Papa wished the priest would talk about something else, something about the birth in the manger, about the shepherds and the guiding star; I knew from the way Papa held his missal too tight, the way he shifted often on the pew. We were sitting in the first pew. An usher wearing a Blessed Virgin Mary medal on her white cotton dress had rushed forward to seat us, telling Papa in loud, urgent whispers that the front pews were reserved for the important people; Chief Umeadi, the only man in Abba whose house was bigger than ours, sat on our left, and His Royal Highness, the Igwe, was on our right. The Igwe came over to shake Papa’s hand during Peace and Love, and he said, “Nno nu, I will stop by later, so we can greet properly.”

After Mass, we accompanied Papa to a fund-raising in the multipurpose hall next to the church building. It was for the priest’s new house. An usher with a scarf tied tight across her forehead passed out pamphlets with pictures of the priest’s old house, uncertain arrows pointing at where the roof leaked, where termites had eaten up the door frames. Papa wrote a check and handed it to the usher, telling her he did not want to make a speech. When the M.C. announced the amount, the priest got up and started to dance, jerking his behind this way and that, and the crowd rose up and cheered so loudly it was like the rumblings of thunder at the end of rainy season.
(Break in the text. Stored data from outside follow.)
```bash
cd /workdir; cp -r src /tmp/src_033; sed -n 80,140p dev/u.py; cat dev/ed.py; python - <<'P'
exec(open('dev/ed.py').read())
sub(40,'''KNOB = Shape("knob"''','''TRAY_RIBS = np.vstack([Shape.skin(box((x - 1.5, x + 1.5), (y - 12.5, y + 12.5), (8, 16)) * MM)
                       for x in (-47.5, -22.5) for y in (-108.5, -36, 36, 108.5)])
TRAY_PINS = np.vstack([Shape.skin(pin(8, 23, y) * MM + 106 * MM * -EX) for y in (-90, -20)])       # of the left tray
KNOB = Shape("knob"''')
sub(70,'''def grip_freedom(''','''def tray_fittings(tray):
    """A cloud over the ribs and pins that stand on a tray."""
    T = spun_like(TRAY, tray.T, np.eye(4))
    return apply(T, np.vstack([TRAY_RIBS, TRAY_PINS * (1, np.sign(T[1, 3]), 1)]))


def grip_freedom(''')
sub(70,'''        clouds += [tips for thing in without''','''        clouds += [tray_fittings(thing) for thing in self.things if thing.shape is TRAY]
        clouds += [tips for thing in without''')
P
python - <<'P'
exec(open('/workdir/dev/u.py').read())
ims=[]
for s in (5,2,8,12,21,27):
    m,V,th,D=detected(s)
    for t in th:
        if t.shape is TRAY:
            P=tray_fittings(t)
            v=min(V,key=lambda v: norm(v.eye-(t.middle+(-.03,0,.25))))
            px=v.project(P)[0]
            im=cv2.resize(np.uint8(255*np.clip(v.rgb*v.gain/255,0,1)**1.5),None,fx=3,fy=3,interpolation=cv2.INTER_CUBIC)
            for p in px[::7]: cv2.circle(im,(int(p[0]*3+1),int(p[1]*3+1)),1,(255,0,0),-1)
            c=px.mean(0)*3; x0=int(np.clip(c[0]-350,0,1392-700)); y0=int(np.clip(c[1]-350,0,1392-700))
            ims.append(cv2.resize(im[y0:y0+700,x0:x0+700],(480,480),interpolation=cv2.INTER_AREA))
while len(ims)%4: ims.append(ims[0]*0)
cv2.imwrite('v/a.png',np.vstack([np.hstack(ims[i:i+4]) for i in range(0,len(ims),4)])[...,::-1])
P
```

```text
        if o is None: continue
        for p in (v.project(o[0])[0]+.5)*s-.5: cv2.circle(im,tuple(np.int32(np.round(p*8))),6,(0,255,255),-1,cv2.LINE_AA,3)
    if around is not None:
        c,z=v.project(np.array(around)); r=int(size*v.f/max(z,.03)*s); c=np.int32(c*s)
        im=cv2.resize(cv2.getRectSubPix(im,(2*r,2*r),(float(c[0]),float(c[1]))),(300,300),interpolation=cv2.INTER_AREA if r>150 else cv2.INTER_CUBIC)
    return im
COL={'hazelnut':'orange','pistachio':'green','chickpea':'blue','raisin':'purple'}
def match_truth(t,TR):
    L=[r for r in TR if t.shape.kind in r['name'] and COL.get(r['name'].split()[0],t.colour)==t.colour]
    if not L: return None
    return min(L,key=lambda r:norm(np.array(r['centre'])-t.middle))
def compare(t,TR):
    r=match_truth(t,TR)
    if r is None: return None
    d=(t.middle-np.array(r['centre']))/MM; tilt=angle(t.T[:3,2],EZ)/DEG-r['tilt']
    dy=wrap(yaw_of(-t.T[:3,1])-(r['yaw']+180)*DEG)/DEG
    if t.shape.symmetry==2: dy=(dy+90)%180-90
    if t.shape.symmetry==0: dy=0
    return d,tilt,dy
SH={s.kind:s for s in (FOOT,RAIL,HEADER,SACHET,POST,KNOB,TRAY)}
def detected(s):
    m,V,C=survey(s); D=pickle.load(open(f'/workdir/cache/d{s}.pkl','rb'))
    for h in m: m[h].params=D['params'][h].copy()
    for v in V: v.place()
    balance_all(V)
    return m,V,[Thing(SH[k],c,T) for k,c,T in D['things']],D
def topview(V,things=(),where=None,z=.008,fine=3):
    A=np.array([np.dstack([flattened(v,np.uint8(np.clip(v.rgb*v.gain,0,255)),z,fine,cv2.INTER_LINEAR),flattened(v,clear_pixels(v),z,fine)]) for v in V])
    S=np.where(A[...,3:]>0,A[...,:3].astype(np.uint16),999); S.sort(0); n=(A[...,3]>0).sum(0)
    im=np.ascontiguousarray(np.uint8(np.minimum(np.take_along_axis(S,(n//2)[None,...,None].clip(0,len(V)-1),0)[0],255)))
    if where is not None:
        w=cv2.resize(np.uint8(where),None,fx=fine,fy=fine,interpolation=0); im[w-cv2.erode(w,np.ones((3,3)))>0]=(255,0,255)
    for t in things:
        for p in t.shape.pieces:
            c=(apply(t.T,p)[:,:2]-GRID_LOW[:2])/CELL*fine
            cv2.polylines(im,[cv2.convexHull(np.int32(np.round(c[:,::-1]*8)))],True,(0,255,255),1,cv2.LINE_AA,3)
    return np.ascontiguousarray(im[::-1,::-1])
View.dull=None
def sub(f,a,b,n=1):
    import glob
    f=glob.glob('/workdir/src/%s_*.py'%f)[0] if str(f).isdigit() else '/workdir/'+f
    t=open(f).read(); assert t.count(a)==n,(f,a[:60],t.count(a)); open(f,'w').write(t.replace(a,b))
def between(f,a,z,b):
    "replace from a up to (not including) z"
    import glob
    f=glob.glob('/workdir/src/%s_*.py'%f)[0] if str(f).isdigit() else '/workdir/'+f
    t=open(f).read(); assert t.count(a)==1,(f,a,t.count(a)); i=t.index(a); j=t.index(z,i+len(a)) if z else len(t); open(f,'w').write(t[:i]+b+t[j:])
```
“Let’s go,” Papa said, when the M.C. finally moved on to announce a new donation. He led the way out of the hall, smiling and waving at the many hands that reached out to grasp his white tunic as if touching him would heal them of an illness.

When we got home, all the couches and sofas in the living room were full; some people were perched on the side tables. The men and women all rose when Papa came in, and chants of “Omelora!” filled the air. Papa went about shaking hands and hugging and saying “Merry Christmas” and “God bless you.” Somebody had left the door that led to the backyard open, and the blue-gray firewood smoke that hung heavy in the living room blurred the facial features of the guests. I could hear the wives of the umunna, chattering in the backyard, scooping soup and stew from the huge pots on the fire into bowls that would be taken to serve the people.

“Come and greet the wives of our umunna,” Mama said to Jaja and me.

We followed her out to the backyard. The women clapped and hooted when Jaja and I said, “Nno nu.” Welcome.

They all looked alike, in ill-fitting blouses, threadbare wrappers, and scarves tied around their heads. They all had the same wide smile, the same chalk-colored teeth, the same sundried skin the color and texture of groundnut husks.

“Nekene, see the boy that will inherit his father’s riches!” one woman said, hooting even more loudly, her mouth shaped like a narrow tunnel.

“If we did not have the same blood in our veins, I would sell you my daughter,” another said to Jaja. She was squatting near the fire, arranging the firewood underneath the tripod. The others laughed.